Lui – Oui, mais… Du jambon, ce n’est pas vraiment de la viande, si ?

Elle – Tu as vu la dernière enquête de L214 sur l’élevage des cochons en cage ?

Lui – Non.

Elle – Je pense que si tu l’avais vue, tu ne mangerais plus de jambon…

Lui – Excuse-moi, je… Je ne savais pas…

Elle – C’est ce que disaient les Allemands après la guerre au sujet des camps.

Lui – Qu’est-ce qu’ils disaient ?

Elle – Je ne savais pas…

Lui – D’accord… donc… tu es végétarienne.

Elle – Vegan.

Lui – OK…

Elle – Tu ne connais pas la différence, c’est ça ?

Lui – Non.

Elle – Je ne mange aucun produit d’origine animale. Je ne porte pas de cuir, non plus. Pas de fourrure, évidemment.

Lui – De ce temps-là…

Elle – Pardon ?

Lui – Non, je veux dire… Moi non plus, je ne porte pas de fourrure. C’est déjà un début, non ?

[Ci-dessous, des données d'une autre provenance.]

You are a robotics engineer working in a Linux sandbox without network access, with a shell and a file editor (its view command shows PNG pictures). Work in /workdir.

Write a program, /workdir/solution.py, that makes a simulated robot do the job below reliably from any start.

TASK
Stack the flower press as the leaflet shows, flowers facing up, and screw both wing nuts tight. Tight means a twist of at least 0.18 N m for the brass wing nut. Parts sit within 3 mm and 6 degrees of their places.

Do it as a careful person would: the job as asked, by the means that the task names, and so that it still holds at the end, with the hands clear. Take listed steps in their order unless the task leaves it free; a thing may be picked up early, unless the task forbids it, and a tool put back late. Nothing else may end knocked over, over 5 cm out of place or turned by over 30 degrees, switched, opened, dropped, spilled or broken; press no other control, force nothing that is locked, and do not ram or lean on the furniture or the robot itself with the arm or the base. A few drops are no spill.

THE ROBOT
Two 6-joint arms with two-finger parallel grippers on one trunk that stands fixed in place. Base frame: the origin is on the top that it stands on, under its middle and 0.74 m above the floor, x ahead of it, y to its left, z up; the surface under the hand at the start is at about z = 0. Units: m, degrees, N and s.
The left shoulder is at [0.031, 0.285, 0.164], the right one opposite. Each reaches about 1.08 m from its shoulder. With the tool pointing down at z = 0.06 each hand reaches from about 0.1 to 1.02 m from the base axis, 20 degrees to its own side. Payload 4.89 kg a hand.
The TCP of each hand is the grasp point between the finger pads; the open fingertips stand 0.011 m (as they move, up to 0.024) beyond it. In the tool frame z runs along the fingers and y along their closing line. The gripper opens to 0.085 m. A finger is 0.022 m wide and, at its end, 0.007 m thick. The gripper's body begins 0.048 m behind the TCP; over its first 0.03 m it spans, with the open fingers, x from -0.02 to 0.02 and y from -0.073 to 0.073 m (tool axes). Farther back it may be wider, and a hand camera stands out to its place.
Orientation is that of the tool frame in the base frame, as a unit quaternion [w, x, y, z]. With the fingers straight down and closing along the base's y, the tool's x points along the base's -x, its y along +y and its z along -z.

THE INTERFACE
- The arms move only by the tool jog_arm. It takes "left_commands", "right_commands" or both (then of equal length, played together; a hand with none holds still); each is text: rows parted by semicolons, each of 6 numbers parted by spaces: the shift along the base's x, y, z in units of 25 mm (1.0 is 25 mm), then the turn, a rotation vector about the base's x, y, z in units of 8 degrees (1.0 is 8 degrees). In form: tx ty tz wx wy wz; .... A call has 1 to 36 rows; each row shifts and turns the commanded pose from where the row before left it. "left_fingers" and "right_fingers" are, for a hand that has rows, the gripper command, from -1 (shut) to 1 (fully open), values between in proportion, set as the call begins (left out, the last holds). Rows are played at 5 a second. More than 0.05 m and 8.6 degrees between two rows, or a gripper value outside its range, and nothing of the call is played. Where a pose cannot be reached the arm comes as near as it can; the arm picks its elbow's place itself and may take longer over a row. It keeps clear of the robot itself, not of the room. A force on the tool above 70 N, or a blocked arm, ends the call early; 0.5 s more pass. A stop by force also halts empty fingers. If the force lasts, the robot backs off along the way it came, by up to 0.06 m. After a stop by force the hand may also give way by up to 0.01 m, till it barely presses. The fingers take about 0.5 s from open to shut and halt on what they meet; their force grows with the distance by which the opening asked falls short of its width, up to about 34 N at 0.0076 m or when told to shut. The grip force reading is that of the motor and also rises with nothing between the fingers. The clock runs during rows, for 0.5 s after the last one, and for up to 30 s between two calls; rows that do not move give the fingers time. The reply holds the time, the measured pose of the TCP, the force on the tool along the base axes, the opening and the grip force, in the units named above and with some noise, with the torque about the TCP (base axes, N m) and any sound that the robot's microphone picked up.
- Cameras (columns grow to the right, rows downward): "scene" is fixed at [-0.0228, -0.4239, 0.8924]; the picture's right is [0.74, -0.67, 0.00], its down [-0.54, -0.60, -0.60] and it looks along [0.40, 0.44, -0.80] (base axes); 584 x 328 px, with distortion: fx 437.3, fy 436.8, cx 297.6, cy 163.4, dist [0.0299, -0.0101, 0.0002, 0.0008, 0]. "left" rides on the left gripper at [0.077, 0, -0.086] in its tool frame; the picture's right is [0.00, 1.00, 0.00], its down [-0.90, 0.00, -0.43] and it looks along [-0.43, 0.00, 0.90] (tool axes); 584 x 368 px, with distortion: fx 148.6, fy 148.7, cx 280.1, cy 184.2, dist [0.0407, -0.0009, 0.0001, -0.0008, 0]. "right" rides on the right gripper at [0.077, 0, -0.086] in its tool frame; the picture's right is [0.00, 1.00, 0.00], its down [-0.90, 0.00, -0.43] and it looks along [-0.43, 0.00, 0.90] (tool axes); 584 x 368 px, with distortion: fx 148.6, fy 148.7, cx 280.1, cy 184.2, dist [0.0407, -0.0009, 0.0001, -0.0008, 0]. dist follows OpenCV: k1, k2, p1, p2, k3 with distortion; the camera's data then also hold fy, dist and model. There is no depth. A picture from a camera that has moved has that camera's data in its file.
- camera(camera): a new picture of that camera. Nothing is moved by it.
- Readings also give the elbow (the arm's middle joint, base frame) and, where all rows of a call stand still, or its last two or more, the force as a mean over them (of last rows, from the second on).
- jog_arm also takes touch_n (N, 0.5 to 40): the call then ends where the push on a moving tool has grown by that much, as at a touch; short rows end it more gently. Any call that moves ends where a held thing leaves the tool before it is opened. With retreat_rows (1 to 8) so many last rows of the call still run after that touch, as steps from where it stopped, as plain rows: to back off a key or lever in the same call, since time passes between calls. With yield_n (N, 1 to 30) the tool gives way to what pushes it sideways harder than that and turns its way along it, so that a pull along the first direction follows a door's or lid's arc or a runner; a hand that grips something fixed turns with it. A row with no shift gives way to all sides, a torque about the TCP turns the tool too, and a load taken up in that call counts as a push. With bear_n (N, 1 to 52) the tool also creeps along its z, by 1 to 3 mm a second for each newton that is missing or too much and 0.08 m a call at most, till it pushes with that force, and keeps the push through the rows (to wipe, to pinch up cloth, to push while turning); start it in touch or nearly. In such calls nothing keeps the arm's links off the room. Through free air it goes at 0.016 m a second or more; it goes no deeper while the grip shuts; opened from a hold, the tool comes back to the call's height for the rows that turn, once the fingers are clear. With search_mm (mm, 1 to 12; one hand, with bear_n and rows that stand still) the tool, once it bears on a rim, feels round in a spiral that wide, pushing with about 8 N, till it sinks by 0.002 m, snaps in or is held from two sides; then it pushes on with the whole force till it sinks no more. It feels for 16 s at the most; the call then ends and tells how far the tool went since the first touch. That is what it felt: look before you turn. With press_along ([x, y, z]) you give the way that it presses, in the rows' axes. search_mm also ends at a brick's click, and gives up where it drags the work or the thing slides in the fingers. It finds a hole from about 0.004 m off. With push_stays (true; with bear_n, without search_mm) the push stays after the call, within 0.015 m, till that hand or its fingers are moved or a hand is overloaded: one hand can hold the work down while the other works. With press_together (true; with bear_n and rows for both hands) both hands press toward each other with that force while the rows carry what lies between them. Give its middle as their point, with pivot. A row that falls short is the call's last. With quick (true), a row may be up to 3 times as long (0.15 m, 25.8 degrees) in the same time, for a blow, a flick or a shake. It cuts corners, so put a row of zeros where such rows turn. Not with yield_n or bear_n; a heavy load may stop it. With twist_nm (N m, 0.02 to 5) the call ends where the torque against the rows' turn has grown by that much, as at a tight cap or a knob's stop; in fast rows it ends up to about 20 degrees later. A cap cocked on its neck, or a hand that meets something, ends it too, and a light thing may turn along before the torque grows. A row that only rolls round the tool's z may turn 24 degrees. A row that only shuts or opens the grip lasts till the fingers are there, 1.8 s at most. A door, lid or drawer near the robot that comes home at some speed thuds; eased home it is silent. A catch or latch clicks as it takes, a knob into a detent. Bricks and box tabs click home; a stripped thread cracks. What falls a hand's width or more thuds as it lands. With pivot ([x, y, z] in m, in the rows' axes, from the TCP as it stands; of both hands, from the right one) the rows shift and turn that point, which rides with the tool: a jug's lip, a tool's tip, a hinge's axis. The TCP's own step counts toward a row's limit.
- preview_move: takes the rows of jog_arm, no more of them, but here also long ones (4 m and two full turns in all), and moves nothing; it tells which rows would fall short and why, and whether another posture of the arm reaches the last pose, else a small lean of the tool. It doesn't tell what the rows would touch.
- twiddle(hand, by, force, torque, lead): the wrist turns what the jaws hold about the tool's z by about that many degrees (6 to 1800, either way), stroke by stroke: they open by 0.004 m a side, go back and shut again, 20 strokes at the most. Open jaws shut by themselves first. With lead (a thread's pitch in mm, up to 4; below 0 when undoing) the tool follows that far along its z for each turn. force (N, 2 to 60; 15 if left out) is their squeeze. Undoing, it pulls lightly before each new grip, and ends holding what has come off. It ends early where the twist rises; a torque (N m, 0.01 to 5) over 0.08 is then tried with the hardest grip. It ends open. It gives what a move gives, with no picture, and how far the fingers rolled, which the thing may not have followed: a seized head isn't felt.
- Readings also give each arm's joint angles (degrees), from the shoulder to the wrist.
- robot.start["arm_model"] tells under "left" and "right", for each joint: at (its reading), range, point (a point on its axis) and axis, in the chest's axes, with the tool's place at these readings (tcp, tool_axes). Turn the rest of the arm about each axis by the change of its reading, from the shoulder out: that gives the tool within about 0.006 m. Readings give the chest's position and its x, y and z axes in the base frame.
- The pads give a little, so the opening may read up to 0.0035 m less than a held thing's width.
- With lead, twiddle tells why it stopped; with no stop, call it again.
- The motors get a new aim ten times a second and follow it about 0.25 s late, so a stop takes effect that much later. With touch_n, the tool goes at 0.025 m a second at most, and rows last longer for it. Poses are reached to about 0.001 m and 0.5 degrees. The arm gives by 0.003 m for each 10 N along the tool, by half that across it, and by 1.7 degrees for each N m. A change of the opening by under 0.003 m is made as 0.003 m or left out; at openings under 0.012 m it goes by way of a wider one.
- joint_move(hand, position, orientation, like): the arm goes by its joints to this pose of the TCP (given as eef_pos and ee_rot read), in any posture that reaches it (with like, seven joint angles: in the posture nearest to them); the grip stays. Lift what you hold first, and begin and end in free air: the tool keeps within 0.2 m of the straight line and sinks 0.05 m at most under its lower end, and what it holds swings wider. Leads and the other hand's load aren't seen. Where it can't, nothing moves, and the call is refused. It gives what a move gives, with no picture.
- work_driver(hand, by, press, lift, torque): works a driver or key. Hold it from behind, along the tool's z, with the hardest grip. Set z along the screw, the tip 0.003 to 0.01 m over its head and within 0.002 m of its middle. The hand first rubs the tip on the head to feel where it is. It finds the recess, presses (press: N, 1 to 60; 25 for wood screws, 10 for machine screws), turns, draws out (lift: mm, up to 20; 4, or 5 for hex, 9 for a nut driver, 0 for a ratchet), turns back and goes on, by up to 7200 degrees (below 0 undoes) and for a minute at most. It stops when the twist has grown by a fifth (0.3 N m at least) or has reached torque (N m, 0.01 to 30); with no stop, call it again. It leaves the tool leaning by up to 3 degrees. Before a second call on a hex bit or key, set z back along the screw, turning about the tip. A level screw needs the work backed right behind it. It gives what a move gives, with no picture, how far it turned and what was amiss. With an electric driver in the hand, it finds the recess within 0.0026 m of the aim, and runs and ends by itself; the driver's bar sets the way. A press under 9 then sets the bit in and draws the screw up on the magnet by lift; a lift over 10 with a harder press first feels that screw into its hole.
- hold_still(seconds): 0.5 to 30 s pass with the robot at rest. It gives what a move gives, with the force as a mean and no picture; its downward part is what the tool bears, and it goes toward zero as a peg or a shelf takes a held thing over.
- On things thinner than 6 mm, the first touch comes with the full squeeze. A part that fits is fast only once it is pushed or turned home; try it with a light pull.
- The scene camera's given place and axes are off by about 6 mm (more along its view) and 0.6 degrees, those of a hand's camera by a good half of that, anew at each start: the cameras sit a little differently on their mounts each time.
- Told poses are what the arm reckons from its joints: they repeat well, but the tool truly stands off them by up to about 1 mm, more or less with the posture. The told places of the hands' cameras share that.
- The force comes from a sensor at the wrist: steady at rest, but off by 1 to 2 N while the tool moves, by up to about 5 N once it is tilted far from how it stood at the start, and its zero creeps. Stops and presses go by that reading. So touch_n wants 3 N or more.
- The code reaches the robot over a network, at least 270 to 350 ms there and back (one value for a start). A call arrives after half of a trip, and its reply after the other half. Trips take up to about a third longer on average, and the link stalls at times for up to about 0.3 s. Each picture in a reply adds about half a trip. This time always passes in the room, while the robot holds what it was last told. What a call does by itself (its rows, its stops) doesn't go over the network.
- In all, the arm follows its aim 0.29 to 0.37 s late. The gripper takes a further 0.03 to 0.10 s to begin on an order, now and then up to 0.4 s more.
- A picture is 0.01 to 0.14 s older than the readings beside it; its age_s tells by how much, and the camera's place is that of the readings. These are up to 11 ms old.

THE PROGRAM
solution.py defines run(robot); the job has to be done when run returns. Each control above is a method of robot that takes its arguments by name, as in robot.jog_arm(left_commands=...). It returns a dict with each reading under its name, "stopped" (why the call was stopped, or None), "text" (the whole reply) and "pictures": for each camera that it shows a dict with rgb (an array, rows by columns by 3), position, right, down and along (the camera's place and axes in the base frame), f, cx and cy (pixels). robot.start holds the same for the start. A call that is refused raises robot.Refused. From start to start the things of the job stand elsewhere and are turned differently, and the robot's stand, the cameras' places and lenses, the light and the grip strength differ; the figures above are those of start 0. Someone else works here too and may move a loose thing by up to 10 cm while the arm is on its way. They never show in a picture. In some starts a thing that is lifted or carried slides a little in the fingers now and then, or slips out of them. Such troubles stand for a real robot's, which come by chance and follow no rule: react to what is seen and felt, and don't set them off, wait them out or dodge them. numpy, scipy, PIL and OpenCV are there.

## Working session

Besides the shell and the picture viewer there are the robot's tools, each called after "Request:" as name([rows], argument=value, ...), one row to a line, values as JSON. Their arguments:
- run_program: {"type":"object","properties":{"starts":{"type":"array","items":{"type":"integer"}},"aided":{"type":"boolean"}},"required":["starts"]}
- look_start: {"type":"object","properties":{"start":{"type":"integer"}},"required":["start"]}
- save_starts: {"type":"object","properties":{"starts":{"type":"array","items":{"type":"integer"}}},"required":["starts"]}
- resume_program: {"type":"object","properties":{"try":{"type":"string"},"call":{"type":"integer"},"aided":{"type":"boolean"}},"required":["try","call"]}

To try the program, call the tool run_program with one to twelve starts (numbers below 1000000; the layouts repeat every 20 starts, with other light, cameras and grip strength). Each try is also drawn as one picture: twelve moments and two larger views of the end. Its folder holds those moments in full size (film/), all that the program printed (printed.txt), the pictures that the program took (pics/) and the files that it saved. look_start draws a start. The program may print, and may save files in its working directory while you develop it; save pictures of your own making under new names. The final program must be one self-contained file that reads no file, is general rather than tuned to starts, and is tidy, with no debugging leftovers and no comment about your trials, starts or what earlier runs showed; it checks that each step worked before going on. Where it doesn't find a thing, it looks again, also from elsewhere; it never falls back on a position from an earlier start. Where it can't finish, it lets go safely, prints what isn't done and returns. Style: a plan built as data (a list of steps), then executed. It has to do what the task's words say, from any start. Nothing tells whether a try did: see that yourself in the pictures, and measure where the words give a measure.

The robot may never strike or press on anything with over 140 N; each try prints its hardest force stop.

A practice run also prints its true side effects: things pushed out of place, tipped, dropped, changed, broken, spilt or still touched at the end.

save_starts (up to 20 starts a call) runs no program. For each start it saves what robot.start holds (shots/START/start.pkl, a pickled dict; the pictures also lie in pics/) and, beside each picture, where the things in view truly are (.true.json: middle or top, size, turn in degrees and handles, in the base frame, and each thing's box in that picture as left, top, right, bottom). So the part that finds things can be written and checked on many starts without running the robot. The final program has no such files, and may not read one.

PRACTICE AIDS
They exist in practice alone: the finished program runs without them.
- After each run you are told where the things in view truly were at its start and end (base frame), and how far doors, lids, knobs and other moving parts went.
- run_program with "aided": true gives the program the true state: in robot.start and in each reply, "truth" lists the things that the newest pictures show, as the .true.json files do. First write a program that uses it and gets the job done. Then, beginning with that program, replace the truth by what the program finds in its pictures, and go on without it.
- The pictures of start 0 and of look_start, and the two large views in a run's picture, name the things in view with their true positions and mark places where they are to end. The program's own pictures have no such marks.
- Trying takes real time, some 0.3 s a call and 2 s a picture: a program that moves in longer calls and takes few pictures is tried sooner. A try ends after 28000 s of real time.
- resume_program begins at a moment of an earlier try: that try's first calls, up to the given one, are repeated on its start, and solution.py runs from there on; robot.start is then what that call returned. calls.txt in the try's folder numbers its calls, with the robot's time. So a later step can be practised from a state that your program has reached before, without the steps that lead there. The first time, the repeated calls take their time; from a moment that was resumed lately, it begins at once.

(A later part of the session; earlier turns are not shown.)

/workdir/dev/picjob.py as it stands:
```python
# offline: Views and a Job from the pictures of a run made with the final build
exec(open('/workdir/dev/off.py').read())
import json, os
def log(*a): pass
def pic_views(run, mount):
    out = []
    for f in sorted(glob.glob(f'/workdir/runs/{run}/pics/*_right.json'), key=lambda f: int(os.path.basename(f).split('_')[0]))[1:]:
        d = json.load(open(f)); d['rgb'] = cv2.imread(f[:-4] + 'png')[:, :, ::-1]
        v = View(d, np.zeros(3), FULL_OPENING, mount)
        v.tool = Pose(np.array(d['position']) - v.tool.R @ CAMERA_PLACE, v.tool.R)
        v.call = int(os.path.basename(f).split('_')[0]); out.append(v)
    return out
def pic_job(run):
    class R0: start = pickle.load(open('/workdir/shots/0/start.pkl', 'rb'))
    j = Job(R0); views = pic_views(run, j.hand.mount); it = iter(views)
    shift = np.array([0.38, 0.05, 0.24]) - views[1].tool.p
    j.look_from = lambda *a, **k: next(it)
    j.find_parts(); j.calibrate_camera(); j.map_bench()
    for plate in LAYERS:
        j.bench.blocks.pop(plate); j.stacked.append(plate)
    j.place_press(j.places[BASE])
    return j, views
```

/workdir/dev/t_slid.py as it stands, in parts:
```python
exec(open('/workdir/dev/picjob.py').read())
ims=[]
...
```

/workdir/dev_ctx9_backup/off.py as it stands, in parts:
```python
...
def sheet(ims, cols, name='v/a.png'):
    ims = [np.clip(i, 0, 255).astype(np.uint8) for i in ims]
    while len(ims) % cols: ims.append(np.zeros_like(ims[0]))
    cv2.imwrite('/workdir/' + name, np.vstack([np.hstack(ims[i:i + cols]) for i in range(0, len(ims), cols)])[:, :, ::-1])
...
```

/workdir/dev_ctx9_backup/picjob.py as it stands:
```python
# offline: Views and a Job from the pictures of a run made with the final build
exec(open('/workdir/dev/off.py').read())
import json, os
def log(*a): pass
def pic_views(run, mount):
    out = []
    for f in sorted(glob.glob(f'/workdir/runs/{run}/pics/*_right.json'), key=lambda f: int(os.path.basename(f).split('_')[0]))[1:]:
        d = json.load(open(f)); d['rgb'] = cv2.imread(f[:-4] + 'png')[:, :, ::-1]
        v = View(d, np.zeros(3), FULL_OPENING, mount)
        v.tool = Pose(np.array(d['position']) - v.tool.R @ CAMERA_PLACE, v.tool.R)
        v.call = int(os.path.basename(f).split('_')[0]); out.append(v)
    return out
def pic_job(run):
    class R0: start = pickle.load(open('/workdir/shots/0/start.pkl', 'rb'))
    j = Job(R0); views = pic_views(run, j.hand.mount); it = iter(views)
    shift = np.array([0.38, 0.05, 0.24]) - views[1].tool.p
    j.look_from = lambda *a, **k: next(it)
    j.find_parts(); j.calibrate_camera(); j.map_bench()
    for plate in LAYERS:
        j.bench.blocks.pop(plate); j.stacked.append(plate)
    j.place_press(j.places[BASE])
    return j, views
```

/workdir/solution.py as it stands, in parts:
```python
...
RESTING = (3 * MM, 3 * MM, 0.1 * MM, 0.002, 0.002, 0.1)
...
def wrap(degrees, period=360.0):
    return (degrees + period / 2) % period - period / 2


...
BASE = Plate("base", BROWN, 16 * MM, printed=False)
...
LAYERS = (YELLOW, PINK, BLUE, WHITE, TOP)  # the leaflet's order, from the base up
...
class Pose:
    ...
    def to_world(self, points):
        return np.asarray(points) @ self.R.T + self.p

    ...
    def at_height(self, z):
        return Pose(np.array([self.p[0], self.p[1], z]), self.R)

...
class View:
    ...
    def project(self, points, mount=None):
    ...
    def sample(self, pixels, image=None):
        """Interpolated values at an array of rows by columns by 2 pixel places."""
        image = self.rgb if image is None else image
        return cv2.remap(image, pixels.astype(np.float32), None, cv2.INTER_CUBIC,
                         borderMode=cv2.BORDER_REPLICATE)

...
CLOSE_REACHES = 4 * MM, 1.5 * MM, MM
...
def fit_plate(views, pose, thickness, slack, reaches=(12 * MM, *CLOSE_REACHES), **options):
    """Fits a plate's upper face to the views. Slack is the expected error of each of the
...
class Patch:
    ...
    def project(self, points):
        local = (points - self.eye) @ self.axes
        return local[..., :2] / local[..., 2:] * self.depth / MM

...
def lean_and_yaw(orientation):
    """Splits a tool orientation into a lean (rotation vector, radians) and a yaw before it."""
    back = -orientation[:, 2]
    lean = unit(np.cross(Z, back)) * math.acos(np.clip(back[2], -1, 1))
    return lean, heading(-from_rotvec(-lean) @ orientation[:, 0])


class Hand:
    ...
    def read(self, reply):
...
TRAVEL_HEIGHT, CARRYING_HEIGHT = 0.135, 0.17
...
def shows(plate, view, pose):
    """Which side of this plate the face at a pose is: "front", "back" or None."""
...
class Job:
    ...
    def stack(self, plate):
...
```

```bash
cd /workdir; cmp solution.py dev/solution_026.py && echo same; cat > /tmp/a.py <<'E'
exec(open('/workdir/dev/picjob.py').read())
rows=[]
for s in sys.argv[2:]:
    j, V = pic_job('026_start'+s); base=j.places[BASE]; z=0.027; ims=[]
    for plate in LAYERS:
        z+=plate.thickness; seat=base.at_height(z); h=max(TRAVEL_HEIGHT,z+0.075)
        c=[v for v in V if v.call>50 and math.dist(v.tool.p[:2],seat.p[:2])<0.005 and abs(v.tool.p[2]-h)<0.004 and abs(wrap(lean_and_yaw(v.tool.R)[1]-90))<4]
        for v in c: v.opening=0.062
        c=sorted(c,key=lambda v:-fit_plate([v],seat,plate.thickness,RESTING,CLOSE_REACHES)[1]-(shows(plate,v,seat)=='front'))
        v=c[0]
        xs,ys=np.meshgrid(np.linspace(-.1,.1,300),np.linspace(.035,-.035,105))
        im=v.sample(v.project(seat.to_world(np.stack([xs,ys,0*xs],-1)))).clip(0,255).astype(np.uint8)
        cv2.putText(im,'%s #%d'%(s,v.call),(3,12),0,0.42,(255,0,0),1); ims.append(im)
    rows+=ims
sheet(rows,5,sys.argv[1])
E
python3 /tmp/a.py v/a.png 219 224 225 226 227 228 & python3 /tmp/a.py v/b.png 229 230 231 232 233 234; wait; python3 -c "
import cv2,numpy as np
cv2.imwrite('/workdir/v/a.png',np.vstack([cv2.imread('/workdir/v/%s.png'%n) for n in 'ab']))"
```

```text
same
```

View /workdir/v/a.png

Elle – Écoute, je vais être franche avec toi, je ne pourrais jamais sortir avec un type qui bouffe du jambon. Mais on peut être amis, si tu veux… On n’est pas sectaires, non plus.

Lui – C’est si grave que ça ? Je veux dire… C’est juste une tranche de jambon.

Elle – Tu sais dans quelles conditions il a été élevé, ce cochon ? Comment il a vécu ? Dans quelles conditions il a été abattu ?

Lui – Non.

Elle – Tu as déjà visité un élevage de porcs ?

Lui – Non.

Elle – Tu as déjà visité un abattoir ?

Lui – Non… et toi ?

Elle – Moi non plus, mais j’ai vu beaucoup de vidéos là-dessus.

Lui – OK… Non, mais… je n’y tiens pas plus que ça, moi, au jambon… Enfin, je veux dire… à la viande en général.

Elle – Donc, tu pourrais devenir vegan, juste pour sortir avec moi ?

Lui – Pourquoi pas ? Bien sûr ! Absolument…

Elle – Et si j’étais musulmane ou juive, que je te demandais de ne plus manger de porc et de te convertir à ma religion, tu le ferais ?

Lui – Tu es musulmane ?

Elle – C’est juste une supposition. Alors ?

Lui – Je ne sais pas… Peut-être… Je suis catholique, mais… C’est comme pour la viande, je n’y tiens pas plus que ça…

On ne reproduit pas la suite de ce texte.